5. Width of the Fermat band. In Huygens’ superposition, the amplitude integrates contributions from all paths weighted by \(\mathrm{e}^{\mathrm{i}k_{0}L(\boldsymbol r)}\) with \(k_{0} = 2\pi/\lambda_{0}\). Near the stationary path, expand to second order: \(L(\Delta) \approx L_{0} + \tfrac{1}{2}L''\,\Delta^{2}\).

(a) Constructive interference holds when the phase \(k_{0}L''\Delta^{2}/2\) stays below order unity. Show that this gives a Fermat-band width \(\Delta_{\text{Fermat}}\sim\sqrt{\lambda_{0}/(2\pi\,\vert L''\vert)}\).

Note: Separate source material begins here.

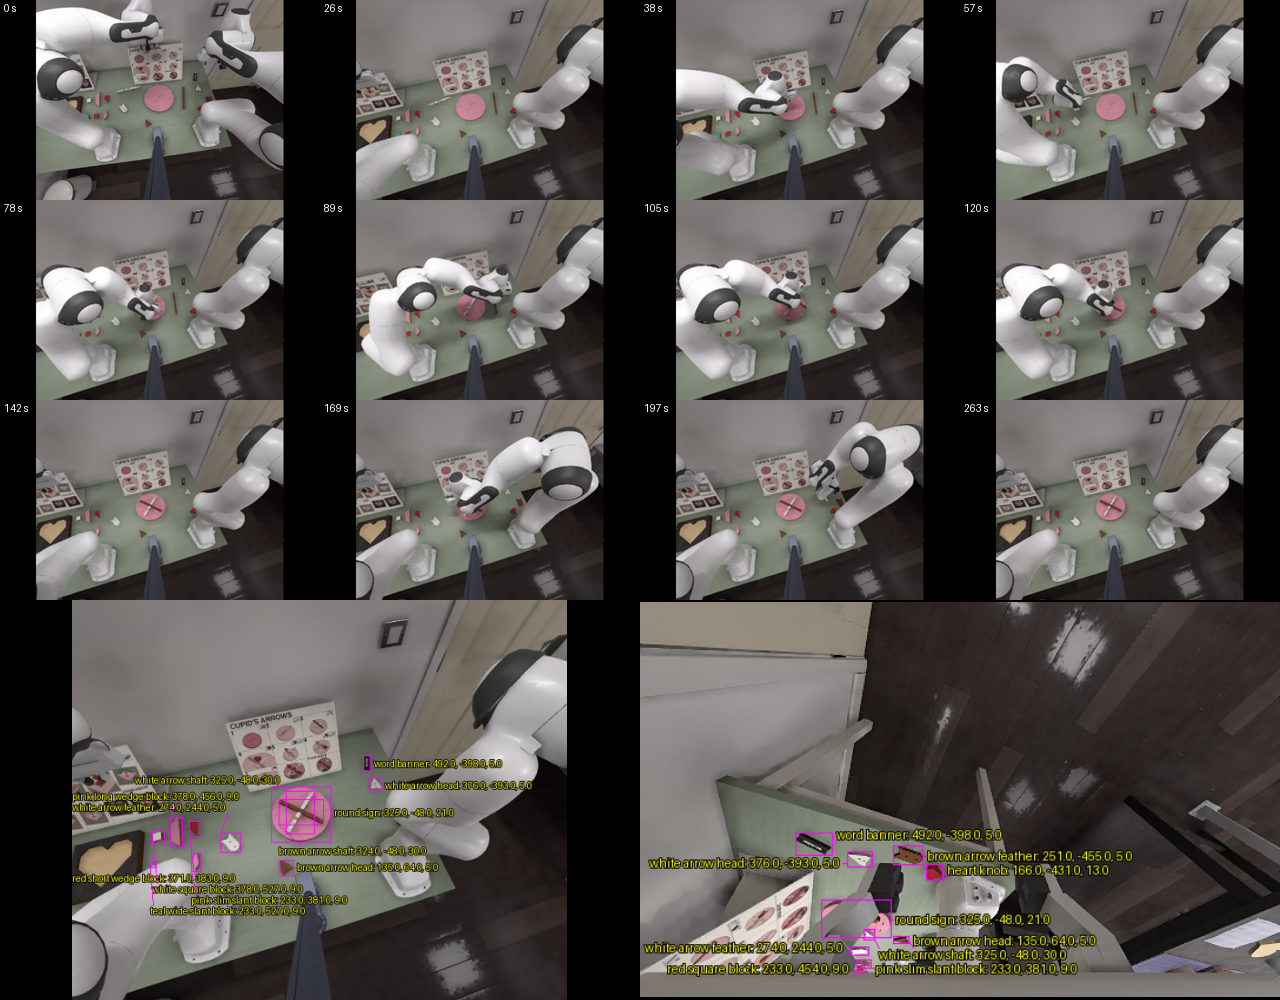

(b) For visible light \(\lambda_{0} = 500\,\text{nm}\) and a typical lens curvature \(\vert L''\vert\sim 1/\mathrm{mm}\), estimate \(\Delta_{\text{Fermat}}\) in nm. Comment on whether geometric optics is a reliable approximation at this wavelength and lens scale.

(c) Repeat for X-rays \(\lambda_{0} = 1\,\text{Å}\). What does the answer say about why X-ray crystallography requires careful diffraction analysis rather than simple ray tracing?

6. Slab in an interferometer. A slab of thickness \(d\) and refractive index \(n\) is inserted into one arm of an interferometer. By how much does the optical path length change compared to the same thickness of vacuum? Express your answer in terms of \(d\), \(n\), and \(\lambda_{0}\).